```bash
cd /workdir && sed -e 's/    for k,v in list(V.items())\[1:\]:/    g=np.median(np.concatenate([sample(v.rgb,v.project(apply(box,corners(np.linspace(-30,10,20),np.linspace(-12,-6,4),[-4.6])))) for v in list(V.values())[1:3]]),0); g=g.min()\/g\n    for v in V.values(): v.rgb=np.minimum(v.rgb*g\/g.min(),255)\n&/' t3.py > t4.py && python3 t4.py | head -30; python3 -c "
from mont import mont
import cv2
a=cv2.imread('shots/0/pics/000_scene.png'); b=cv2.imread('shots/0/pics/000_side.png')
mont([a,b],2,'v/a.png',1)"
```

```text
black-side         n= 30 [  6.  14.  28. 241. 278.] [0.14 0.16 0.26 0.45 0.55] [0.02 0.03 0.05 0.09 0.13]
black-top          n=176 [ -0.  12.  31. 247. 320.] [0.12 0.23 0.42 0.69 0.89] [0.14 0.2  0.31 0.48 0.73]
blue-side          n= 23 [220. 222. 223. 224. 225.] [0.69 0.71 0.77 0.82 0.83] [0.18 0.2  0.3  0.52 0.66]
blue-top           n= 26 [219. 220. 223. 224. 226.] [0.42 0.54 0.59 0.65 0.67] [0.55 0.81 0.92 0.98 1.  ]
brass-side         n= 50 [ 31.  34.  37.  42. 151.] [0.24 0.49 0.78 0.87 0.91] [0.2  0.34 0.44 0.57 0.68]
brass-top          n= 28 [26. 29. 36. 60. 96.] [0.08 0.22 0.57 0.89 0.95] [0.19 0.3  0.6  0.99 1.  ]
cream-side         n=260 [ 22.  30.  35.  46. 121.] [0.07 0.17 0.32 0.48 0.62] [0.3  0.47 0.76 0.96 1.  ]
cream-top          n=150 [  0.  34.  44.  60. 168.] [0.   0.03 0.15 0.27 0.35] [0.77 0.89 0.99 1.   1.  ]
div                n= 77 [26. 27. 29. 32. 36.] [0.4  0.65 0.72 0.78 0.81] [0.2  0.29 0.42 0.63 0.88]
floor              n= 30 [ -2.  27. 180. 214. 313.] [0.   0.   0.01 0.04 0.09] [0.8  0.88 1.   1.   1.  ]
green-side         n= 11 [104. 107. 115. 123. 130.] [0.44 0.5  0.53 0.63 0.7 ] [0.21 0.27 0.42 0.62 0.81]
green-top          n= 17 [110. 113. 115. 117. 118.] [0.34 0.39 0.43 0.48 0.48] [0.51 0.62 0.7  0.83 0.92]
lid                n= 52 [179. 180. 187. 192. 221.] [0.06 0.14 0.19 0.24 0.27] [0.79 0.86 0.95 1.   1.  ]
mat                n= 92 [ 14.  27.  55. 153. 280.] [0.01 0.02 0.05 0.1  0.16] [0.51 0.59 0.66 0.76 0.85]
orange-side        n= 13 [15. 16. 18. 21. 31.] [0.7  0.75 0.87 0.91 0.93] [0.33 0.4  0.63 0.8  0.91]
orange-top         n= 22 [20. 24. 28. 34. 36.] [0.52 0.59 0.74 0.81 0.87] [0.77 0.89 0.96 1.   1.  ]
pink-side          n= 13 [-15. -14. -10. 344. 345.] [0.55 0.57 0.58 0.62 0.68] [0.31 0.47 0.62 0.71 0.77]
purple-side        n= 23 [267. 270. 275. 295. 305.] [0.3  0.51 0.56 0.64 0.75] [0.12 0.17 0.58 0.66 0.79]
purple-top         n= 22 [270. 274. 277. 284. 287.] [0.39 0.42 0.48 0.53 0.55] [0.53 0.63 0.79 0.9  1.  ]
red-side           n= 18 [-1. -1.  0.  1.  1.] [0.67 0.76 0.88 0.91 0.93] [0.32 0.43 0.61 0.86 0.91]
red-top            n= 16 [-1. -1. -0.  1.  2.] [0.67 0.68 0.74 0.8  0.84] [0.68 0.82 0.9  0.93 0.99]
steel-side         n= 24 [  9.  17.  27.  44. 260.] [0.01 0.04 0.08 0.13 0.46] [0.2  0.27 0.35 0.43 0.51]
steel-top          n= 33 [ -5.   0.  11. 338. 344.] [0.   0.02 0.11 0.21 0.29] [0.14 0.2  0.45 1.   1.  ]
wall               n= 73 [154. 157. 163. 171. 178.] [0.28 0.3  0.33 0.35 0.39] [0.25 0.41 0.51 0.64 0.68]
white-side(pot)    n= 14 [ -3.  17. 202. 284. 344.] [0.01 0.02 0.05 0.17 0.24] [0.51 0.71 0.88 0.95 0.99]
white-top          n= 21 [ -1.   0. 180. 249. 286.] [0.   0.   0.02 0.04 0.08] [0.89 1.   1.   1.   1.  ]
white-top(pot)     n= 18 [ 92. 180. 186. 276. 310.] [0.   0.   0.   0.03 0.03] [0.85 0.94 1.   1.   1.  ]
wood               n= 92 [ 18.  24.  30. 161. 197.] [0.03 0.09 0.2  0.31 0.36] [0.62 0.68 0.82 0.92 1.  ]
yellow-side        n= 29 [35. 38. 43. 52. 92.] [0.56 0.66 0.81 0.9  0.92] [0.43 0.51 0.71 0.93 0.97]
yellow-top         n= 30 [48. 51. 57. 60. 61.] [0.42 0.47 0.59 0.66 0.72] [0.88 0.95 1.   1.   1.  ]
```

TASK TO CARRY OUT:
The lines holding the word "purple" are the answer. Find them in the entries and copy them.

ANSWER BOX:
purple-side        n= 23 [267. 270. 275. 295. 305.] [0.3  0.51 0.56 0.64 0.75] [0.12 0.17 0.58 0.66 0.79]
purple-top         n= 22 [270. 274. 277. 284. 287.] [0.39 0.42 0.48 0.53 0.55] [0.53 0.63 0.79 0.9  1.  ]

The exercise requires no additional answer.